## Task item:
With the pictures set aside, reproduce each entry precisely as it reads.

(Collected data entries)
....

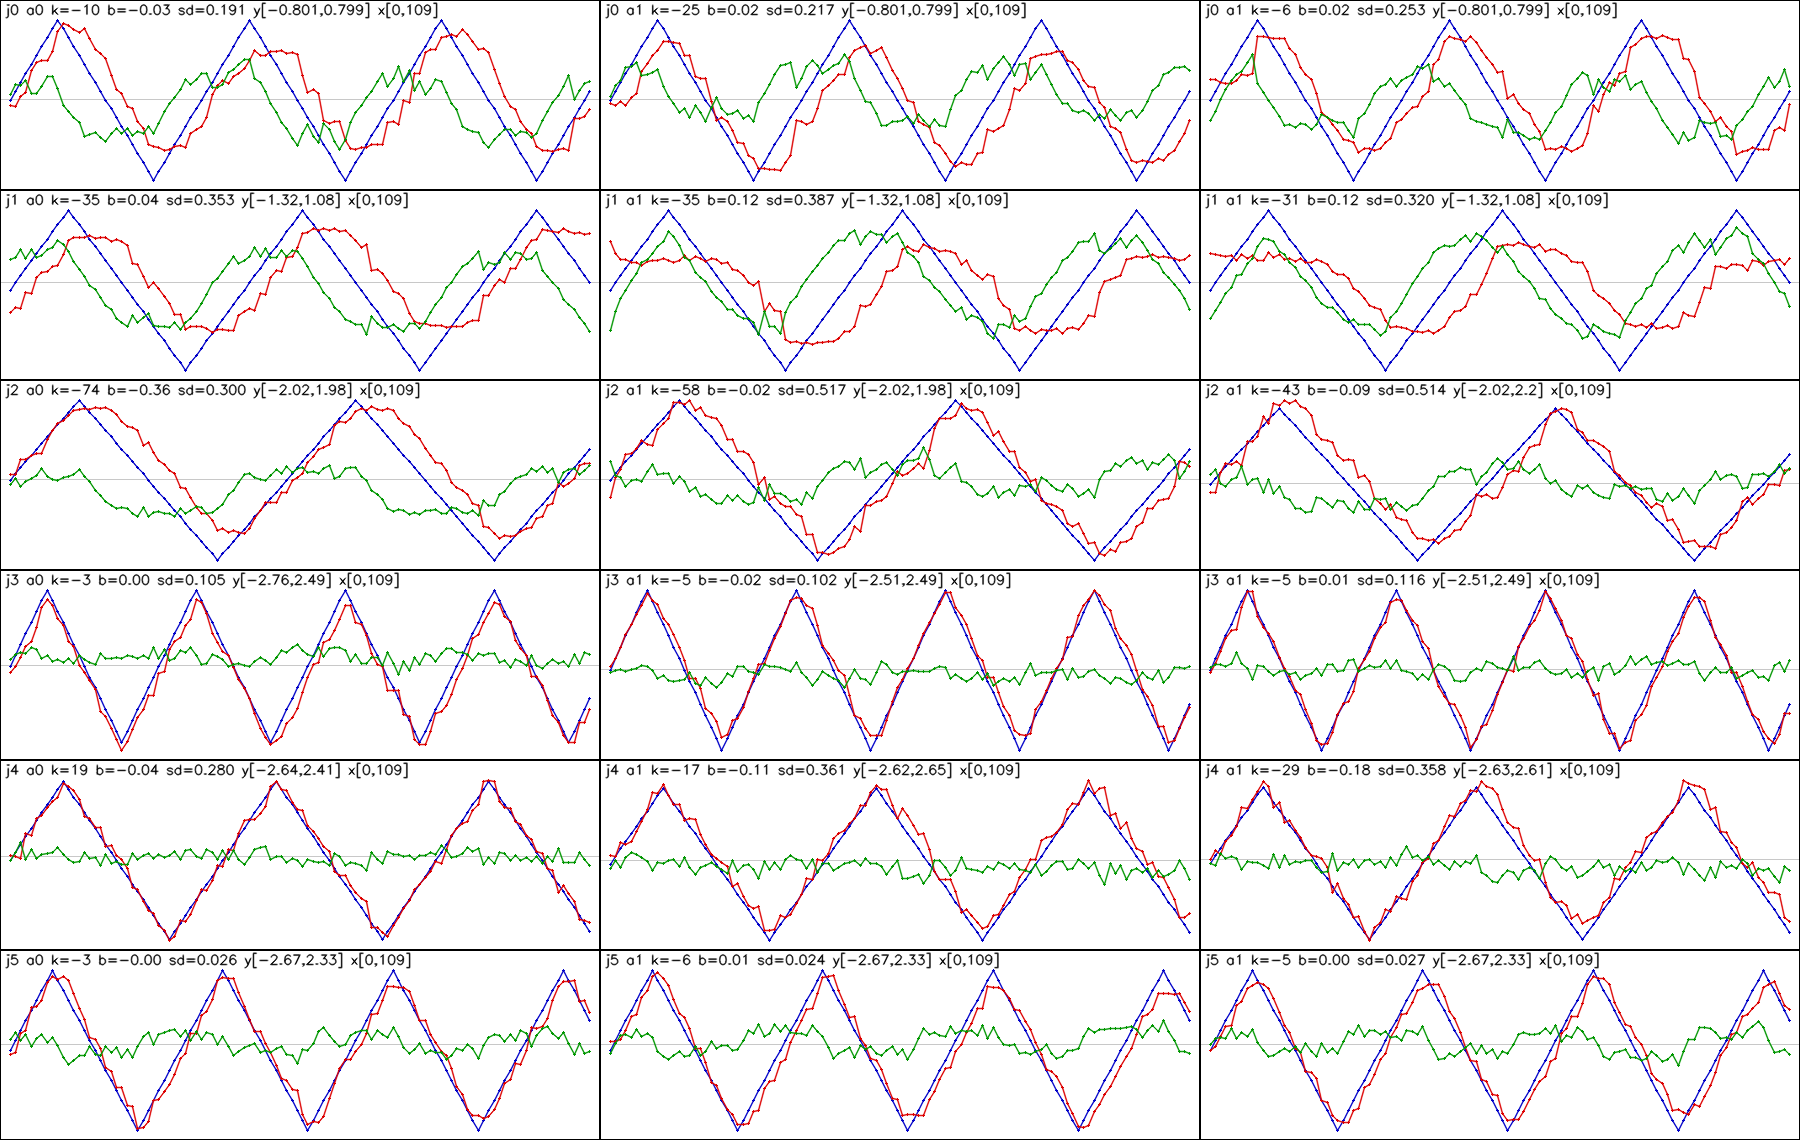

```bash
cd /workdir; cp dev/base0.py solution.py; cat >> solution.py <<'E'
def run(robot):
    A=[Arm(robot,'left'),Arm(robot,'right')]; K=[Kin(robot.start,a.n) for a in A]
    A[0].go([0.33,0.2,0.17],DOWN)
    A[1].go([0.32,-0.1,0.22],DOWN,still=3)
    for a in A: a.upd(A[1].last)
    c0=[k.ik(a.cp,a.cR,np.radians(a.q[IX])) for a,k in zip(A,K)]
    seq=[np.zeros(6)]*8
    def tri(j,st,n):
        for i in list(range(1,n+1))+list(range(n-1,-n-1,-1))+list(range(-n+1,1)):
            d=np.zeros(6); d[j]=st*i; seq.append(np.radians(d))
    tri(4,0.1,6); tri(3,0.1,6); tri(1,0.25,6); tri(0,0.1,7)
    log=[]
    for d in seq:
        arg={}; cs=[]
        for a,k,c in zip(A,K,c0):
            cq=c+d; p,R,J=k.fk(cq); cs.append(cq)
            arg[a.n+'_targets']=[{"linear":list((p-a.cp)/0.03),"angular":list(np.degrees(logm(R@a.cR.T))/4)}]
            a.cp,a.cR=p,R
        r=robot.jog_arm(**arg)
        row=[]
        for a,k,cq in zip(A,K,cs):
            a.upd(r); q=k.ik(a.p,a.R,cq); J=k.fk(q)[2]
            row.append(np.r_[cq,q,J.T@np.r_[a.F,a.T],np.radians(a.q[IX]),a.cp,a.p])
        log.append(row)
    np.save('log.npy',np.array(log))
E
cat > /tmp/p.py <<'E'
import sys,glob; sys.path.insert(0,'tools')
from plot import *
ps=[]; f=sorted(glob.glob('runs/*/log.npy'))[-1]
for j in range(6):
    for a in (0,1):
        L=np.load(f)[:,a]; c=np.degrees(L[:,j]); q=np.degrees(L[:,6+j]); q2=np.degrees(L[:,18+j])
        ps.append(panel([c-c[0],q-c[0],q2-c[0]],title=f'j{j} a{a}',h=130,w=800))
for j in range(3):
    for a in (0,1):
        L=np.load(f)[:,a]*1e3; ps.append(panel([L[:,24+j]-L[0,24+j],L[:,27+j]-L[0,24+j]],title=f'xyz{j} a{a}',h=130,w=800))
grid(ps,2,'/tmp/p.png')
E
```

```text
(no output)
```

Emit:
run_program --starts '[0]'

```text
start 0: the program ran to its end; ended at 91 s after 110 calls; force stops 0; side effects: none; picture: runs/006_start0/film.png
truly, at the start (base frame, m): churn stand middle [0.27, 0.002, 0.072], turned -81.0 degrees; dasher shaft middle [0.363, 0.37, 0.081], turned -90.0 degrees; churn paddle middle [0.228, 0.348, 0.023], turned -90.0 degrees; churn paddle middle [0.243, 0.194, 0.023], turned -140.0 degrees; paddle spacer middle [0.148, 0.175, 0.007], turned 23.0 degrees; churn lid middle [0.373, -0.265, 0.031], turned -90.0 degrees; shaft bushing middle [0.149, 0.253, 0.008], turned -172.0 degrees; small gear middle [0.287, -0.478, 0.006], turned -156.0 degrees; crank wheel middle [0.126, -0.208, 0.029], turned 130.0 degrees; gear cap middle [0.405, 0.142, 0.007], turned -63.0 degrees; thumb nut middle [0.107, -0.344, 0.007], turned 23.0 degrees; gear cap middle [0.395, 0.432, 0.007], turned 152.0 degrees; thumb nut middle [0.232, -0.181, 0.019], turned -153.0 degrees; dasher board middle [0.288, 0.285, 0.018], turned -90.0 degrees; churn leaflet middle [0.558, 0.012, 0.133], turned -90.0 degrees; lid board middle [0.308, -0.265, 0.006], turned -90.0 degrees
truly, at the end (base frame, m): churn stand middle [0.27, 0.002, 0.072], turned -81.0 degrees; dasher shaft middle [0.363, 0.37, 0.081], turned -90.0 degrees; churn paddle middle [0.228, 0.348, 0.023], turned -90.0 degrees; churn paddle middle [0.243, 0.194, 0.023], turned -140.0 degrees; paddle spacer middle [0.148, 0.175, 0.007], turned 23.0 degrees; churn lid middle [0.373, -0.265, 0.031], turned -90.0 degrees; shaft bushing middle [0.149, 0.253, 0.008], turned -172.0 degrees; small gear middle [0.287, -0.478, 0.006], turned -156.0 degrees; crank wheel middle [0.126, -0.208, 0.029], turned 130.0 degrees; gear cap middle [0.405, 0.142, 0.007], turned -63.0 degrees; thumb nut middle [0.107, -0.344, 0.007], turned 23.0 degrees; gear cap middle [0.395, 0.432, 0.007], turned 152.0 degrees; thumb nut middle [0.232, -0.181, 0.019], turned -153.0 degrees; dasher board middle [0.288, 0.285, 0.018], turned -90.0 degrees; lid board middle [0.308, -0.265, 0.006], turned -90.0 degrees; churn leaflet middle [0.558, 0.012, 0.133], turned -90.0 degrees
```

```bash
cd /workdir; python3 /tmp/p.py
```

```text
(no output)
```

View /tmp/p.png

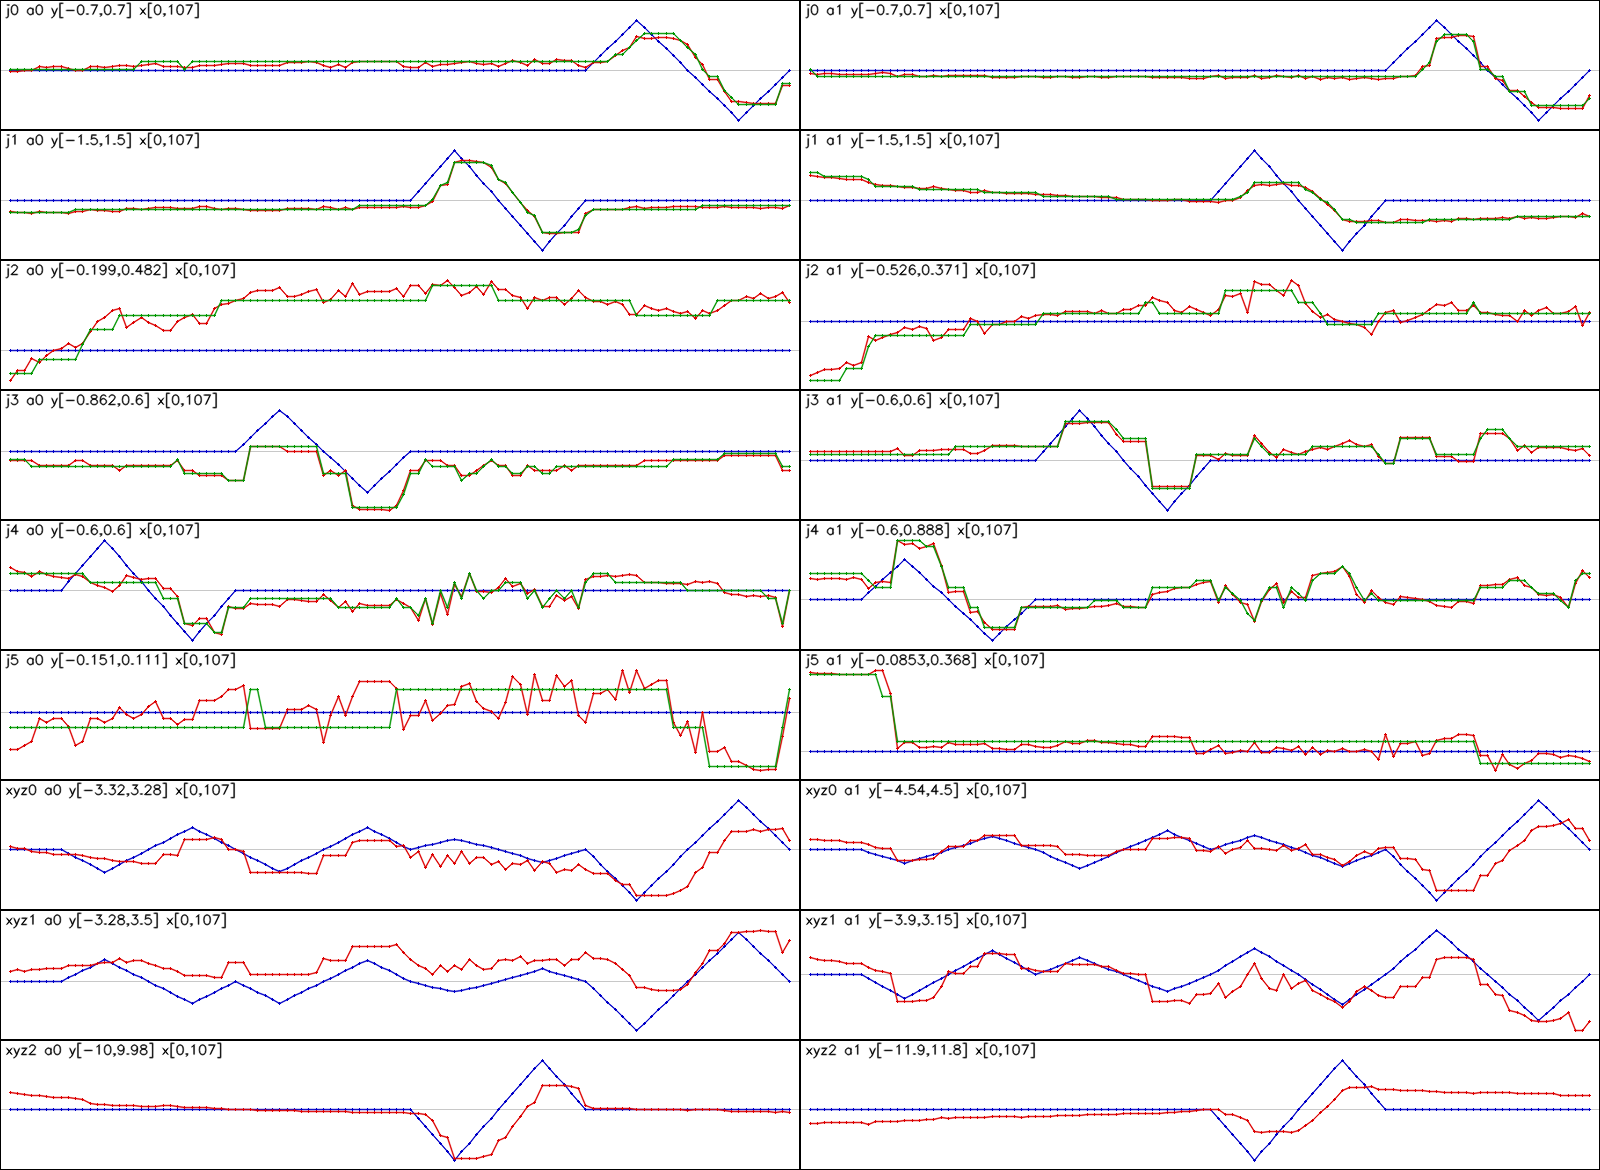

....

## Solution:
```bash
cd /workdir; cp dev/base0.py solution.py; cat >> solution.py <<'E'
def run(robot):
    A=[Arm(robot,'left'),Arm(robot,'right')]; K=[Kin(robot.start,a.n) for a in A]
    A[0].go([0.33,0.2,0.17],DOWN)
    A[1].go([0.32,-0.1,0.22],DOWN,still=3)
    for a in A: a.upd(A[1].last)
    c0=[k.ik(a.cp,a.cR,np.radians(a.q[IX])) for a,k in zip(A,K)]
    seq=[np.zeros(6)]*8
    def tri(j,st,n):
        for i in list(range(1,n+1))+list(range(n-1,-n-1,-1))+list(range(-n+1,1)):
            d=np.zeros(6); d[j]=st*i; seq.append(np.radians(d))
    tri(4,0.1,6); tri(3,0.1,6); tri(1,0.25,6); tri(0,0.1,7)
    log=[]
    for d in seq:
        arg={}; cs=[]
        for a,k,c in zip(A,K,c0):
            cq=c+d; p,R,J=k.fk(cq); cs.append(cq)
            arg[a.n+'_targets']=[{"linear":list((p-a.cp)/0.03),"angular":list(np.degrees(logm(R@a.cR.T))/4)}]
            a.cp,a.cR=p,R
        r=robot.jog_arm(**arg)
        row=[]
        for a,k,cq in zip(A,K,cs):
            a.upd(r); q=k.ik(a.p,a.R,cq); J=k.fk(q)[2]
            row.append(np.r_[cq,q,J.T@np.r_[a.F,a.T],np.radians(a.q[IX]),a.cp,a.p])
        log.append(row)
    np.save('log.npy',np.array(log))
E
cat > /tmp/p.py <<'E'
import sys,glob; sys.path.insert(0,'tools')
from plot import *
ps=[]; f=sorted(glob.glob('runs/*/log.npy'))[-1]
for j in range(6):
    for a in (0,1):
        L=np.load(f)[:,a]; c=np.degrees(L[:,j]); q=np.degrees(L[:,6+j]); q2=np.degrees(L[:,18+j])
        ps.append(panel([c-c[0],q-c[0],q2-c[0]],title=f'j{j} a{a}',h=130,w=800))
for j in range(3):
    for a in (0,1):
        L=np.load(f)[:,a]*1e3; ps.append(panel([L[:,24+j]-L[0,24+j],L[:,27+j]-L[0,24+j]],title=f'xyz{j} a{a}',h=130,w=800))
grid(ps,2,'/tmp/p.png')
E
```

```text
(no output)
```

Emit:
run_program --starts '[0]'

```text
start 0: the program ran to its end; ended at 91 s after 110 calls; force stops 0; side effects: none; picture: runs/006_start0/film.png
truly, at the start (base frame, m): churn stand middle [0.27, 0.002, 0.072], turned -81.0 degrees; dasher shaft middle [0.363, 0.37, 0.081], turned -90.0 degrees; churn paddle middle [0.228, 0.348, 0.023], turned -90.0 degrees; churn paddle middle [0.243, 0.194, 0.023], turned -140.0 degrees; paddle spacer middle [0.148, 0.175, 0.007], turned 23.0 degrees; churn lid middle [0.373, -0.265, 0.031], turned -90.0 degrees; shaft bushing middle [0.149, 0.253, 0.008], turned -172.0 degrees; small gear middle [0.287, -0.478, 0.006], turned -156.0 degrees; crank wheel middle [0.126, -0.208, 0.029], turned 130.0 degrees; gear cap middle [0.405, 0.142, 0.007], turned -63.0 degrees; thumb nut middle [0.107, -0.344, 0.007], turned 23.0 degrees; gear cap middle [0.395, 0.432, 0.007], turned 152.0 degrees; thumb nut middle [0.232, -0.181, 0.019], turned -153.0 degrees; dasher board middle [0.288, 0.285, 0.018], turned -90.0 degrees; churn leaflet middle [0.558, 0.012, 0.133], turned -90.0 degrees; lid board middle [0.308, -0.265, 0.006], turned -90.0 degrees
truly, at the end (base frame, m): churn stand middle [0.27, 0.002, 0.072], turned -81.0 degrees; dasher shaft middle [0.363, 0.37, 0.081], turned -90.0 degrees; churn paddle middle [0.228, 0.348, 0.023], turned -90.0 degrees; churn paddle middle [0.243, 0.194, 0.023], turned -140.0 degrees; paddle spacer middle [0.148, 0.175, 0.007], turned 23.0 degrees; churn lid middle [0.373, -0.265, 0.031], turned -90.0 degrees; shaft bushing middle [0.149, 0.253, 0.008], turned -172.0 degrees; small gear middle [0.287, -0.478, 0.006], turned -156.0 degrees; crank wheel middle [0.126, -0.208, 0.029], turned 130.0 degrees; gear cap middle [0.405, 0.142, 0.007], turned -63.0 degrees; thumb nut middle [0.107, -0.344, 0.007], turned 23.0 degrees; gear cap middle [0.395, 0.432, 0.007], turned 152.0 degrees; thumb nut middle [0.232, -0.181, 0.019], turned -153.0 degrees; dasher board middle [0.288, 0.285, 0.018], turned -90.0 degrees; lid board middle [0.308, -0.265, 0.006], turned -90.0 degrees; churn leaflet middle [0.558, 0.012, 0.133], turned -90.0 degrees
```

```bash
cd /workdir; python3 /tmp/p.py
```

```text
(no output)
```

View /tmp/p.png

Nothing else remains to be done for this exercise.